And I wonder if this is part of the reason why.
I went through a very big Ellie Goulding phase.
Yeah, I'll beat you to it.
A big one.
And just loved her and loved her music
and what she was about.
And then I remember saying to you
in like the last couple of years or however many years,
I'm like, where is she? Like did she go? I know she had a baby
and she met her husband and all that stuff. But I was kind of like, we haven't
really heard or seen much of her. But this makes a lot of sense.
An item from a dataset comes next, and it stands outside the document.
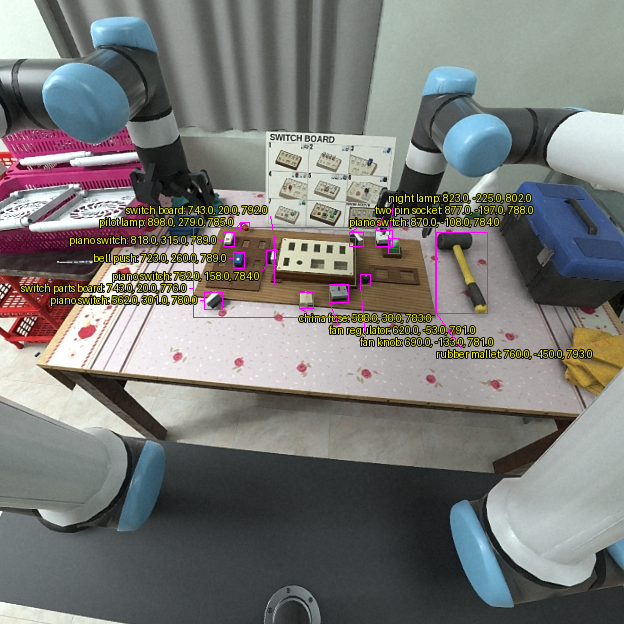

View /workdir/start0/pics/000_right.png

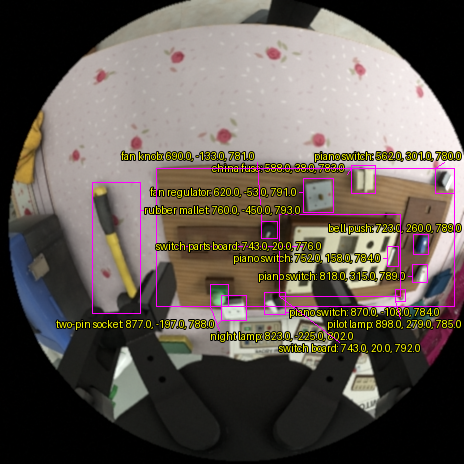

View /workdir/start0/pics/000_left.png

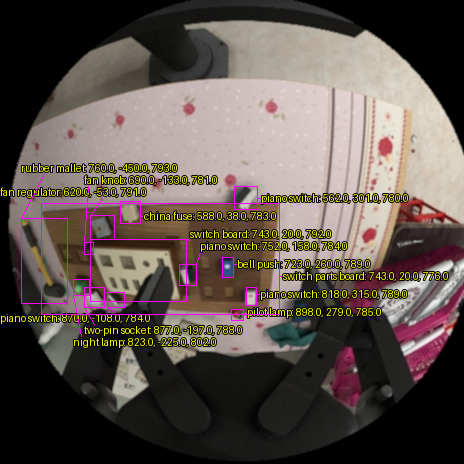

And I
can't even imagine what it would be like someone
who's so famous like that and you struggle with
this crippling disease
where you can't control your mind.
No.
You know?
And it would just be so debilitating.
And then you have to be forced into really public situations.
It would just be so debilitating and it makes a lot of sense.
And I think it's just so courageous of her to post something like that.
So good on her.
That's the latest live out of Los Angeles
with our Hollywood correspondent, Dean McCarthy.
Bree and Clint.
Bree's Psychic Radio.
She's back with a special Christmas edition, Clint.
I was thinking about Psychic Radio today.
And how amazed you've been across the year?
I was trying to think of where it came from,
and I'm pretty sure Psychic Radio came from the depths of lockdown,
where we were like, oh, God.
What else can we do?
There's no one on the roads.
And it's one of the things.
There's no one in their cars.
That has stuck around, surprisingly, to everyone.
It's where Bree tries her best to prove that she is psychic,
or at least has psychic abilities.
It has had mixed results.
Look, I'm going to put my sixth sense to the test.
And here's how it's going to work.
We're going to get someone on.
I'm going to ask them a few questions.
And then I'm going to attempt using my psychic abilities
to guess what is something they want for Christmas.
Producers, have these people told you what they want for Christmas so you will know whether
it's right?
They have indeed.
We can hold them accountable.
Okay, cool.
Okay, well let's start with Ange.
Hi, Ange.
G'day, Ange.
Hi.
Before we start this process and before I hand you over to our resident psychic, you
do know what you want for Christmas, don't you?
I do know what I want for Christmas.
All right, you're in the hands of Brie Thomas.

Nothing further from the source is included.